Le confinement a nécessité, pour les associations partenaires du Secours populaire, de réinventer leur pratique de la solidarité, notamment en raison de l’obligation de fermer leurs locaux. Face à la recrudescence des états anxieux, dépressifs, liés à la peur du lendemain et au sentiment d’isolement, ont été mis en place de nombreux accompagnements psychologiques « à distance » qui ont complété la solidarité « concrète ». En Grèce par exemple, SPG a mis en place une plateforme téléphonique afin de pouvoir recevoir les appels à l’aide. Parallèlement, les équipes de l’association se sont déplacées dans les banlieues défavorisées ou dans les camps d’accueil des migrants pour porter de l’aide alimentaire ou pour aider aux déplacements (notamment chez le médecin ou à la maternité ou à l’hôpital). Les numéros gratuits grâce auxquels les personnes ont pu converser avec des psychologues, diététiciens, sophrologues, etc. ont fait florès dans de nombreux pays, ainsi que les groupes WhatsApp ou les partages de connexion internet pour que nul ne se retrouve isolé.

Face à l’étendue des besoins, les partenaires du Secours populaire ont concentré leur action sur les populations les plus fragiles. Au Mali, l’Amscid a porté une attention particulière aux réfugiés internes qui, en raison de la crise sécuritaire, ont quitté le centre du pays et se trouvent dans des camps de déplacés à Bamako. L’association guadeloupéenne Soleil d’Or, en Dominique, a soutenu les personnes âgées Kalinagos, derniers indiens caraïbes particulièrement vulnérables durant la pandémie. C’est vers la communauté des Roms que la Fondation Ensemble, en Bulgarie, s’est tournée tandis qu’au Mexique, les équipes de Naaxwiin ont soutenu les communautés indigènes Mixe fortement marginalisées… Les enfants victimes de violences, souvent accrues durant le confinement, ont bénéficié d’une attention particulière, notamment de l’association portugaise IAC. Ainsi, à hauteur d’homme, dans le respect des besoins et de la dignité et au plus près des plus vulnérables, s’est déployée la solidarité populaire.

Au Mexique, les femmes aidées par l’association Naaxwiin participent à la solidarité en fabriquant des masques – Avril 2020

« Ce dont le monde a besoin plus que tout, c’est de solidarité »

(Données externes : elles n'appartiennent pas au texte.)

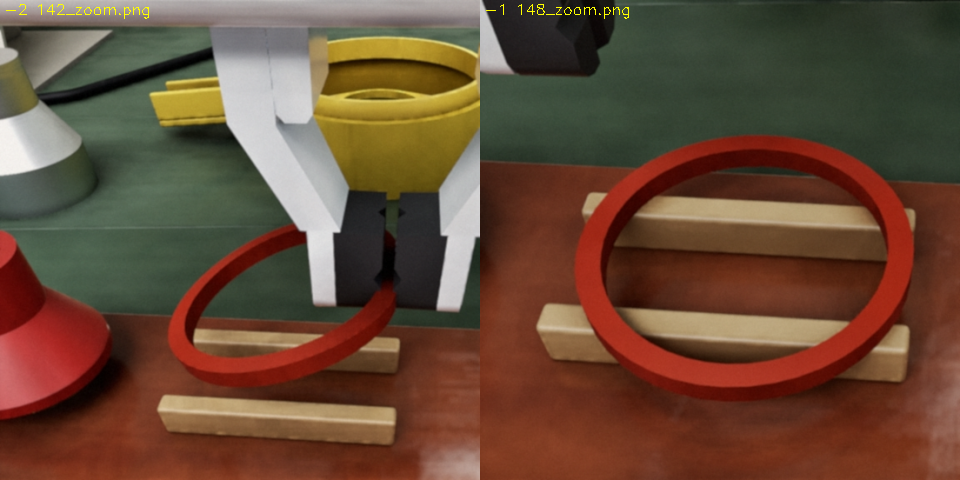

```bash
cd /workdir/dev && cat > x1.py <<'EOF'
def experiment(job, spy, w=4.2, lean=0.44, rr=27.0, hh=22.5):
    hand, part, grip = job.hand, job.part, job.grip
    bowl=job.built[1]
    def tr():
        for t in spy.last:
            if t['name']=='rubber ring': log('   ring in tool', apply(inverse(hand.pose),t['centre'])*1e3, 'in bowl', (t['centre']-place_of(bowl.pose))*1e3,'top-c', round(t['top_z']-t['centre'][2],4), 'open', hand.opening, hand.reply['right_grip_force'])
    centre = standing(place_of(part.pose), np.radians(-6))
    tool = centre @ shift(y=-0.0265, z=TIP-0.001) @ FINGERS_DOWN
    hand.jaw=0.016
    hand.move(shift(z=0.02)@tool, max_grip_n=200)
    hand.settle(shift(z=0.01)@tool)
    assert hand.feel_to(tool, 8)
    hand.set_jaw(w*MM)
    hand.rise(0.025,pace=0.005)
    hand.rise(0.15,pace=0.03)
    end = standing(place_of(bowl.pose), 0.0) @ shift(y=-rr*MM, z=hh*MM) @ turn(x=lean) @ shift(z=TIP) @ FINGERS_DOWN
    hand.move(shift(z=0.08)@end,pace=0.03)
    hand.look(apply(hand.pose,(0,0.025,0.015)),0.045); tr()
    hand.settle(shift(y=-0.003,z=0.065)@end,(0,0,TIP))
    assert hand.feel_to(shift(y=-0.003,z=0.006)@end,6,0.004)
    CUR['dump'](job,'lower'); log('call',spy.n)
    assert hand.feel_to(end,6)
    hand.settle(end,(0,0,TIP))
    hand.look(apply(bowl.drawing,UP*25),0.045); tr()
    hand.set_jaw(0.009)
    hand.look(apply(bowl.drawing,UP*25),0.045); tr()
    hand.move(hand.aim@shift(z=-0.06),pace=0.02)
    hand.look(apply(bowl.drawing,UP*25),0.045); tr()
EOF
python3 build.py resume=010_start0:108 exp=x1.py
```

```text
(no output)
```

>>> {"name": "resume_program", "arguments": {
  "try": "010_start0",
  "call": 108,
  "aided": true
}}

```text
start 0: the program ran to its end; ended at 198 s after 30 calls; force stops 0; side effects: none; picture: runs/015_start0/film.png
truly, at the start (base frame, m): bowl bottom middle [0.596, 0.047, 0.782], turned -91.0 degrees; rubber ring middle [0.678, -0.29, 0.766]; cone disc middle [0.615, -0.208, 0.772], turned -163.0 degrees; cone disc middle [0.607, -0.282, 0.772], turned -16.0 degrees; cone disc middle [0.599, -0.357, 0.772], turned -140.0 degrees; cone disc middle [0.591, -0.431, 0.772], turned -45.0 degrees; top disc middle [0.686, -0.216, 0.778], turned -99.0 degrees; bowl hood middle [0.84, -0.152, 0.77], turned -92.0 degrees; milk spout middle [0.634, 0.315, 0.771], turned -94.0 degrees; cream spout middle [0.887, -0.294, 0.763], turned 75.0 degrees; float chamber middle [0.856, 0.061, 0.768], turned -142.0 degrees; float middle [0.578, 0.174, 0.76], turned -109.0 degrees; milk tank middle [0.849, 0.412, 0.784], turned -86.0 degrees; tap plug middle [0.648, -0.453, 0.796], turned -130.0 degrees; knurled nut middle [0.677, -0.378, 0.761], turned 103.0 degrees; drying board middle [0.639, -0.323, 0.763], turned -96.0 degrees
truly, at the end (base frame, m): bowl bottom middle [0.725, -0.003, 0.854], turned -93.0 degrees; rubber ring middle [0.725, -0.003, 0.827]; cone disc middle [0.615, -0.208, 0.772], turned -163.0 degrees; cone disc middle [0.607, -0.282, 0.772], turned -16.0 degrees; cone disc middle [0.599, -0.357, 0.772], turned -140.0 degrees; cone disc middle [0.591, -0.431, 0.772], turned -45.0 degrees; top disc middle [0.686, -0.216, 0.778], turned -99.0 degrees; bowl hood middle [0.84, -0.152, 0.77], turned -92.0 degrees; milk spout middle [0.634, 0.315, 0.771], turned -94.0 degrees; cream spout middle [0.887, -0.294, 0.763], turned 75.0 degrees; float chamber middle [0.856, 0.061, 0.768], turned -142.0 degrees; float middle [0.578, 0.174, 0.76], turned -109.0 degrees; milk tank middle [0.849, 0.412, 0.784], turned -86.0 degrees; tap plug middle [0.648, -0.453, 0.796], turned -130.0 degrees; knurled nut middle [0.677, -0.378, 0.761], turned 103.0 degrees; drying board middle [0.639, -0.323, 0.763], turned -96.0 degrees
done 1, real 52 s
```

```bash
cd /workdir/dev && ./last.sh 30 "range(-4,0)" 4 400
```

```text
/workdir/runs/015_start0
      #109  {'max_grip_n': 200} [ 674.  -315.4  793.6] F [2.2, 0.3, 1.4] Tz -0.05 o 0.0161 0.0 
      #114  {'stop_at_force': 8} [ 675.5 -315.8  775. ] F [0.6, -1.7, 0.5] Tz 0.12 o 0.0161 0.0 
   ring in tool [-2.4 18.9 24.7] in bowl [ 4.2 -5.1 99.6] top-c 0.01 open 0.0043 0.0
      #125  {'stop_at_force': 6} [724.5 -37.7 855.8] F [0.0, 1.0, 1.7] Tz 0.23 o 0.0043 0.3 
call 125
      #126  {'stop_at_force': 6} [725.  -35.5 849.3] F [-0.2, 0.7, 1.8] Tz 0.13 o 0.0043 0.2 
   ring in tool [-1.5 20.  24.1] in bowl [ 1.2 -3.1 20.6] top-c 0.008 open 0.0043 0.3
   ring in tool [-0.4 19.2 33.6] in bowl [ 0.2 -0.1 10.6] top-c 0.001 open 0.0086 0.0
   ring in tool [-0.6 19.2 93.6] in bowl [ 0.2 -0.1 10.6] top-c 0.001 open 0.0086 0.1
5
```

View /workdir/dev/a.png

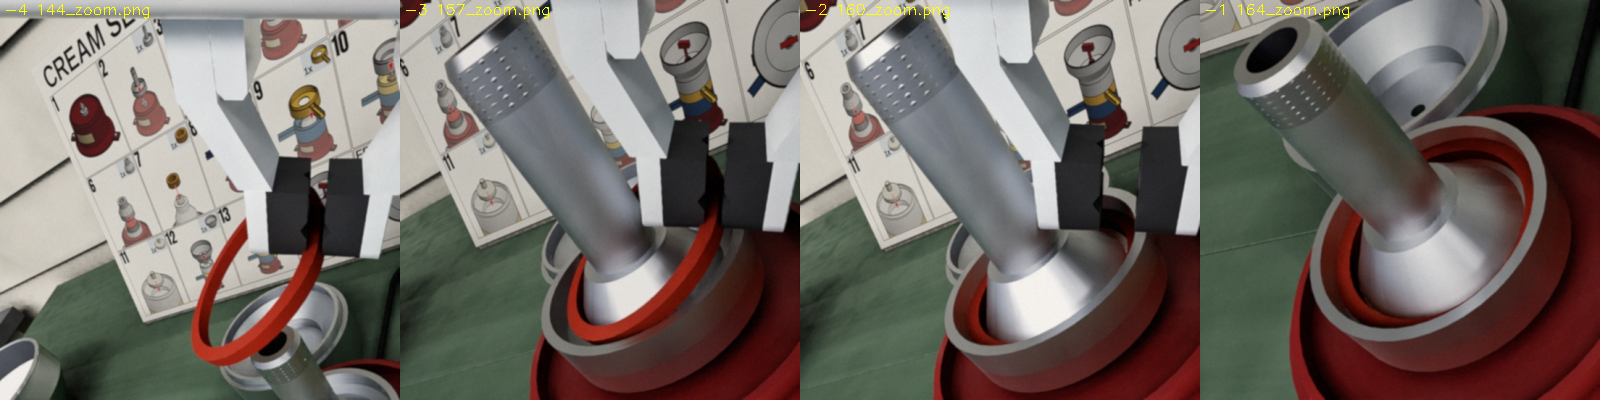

Mustafa Barghouti, président de l’association palestinienne PMRS, rappelle ainsi le rôle irremplaçable et la valeur cardinale de la solidarité. Elle devrait être, confie-t-il, la feuille de route de l’humanité. « Le corona virus a affecté toute l’humanité. Aussi, ce que nous devons accomplir, c’est la solidarité, pour tout le monde et partout dans le monde. PMRS s’est engagé dans le combat contre la pandémie depuis le début et nous tenons à remercier toutes celles et tous ceux qui nous ont soutenus dans ce combat, et en particulier le Secours populaire. Et nous exprimons notre solidarité au peuple de France, aux peuples d’Europe et du monde entier. Ce que cette épidémie et cette expérience doivent nous enseigner, c’est que ce dont le monde a besoin, ce n’est pas de guerres ou d’attaques ou d’armes. Ce dont le monde a besoin plus que tout, c’est de solidarité. »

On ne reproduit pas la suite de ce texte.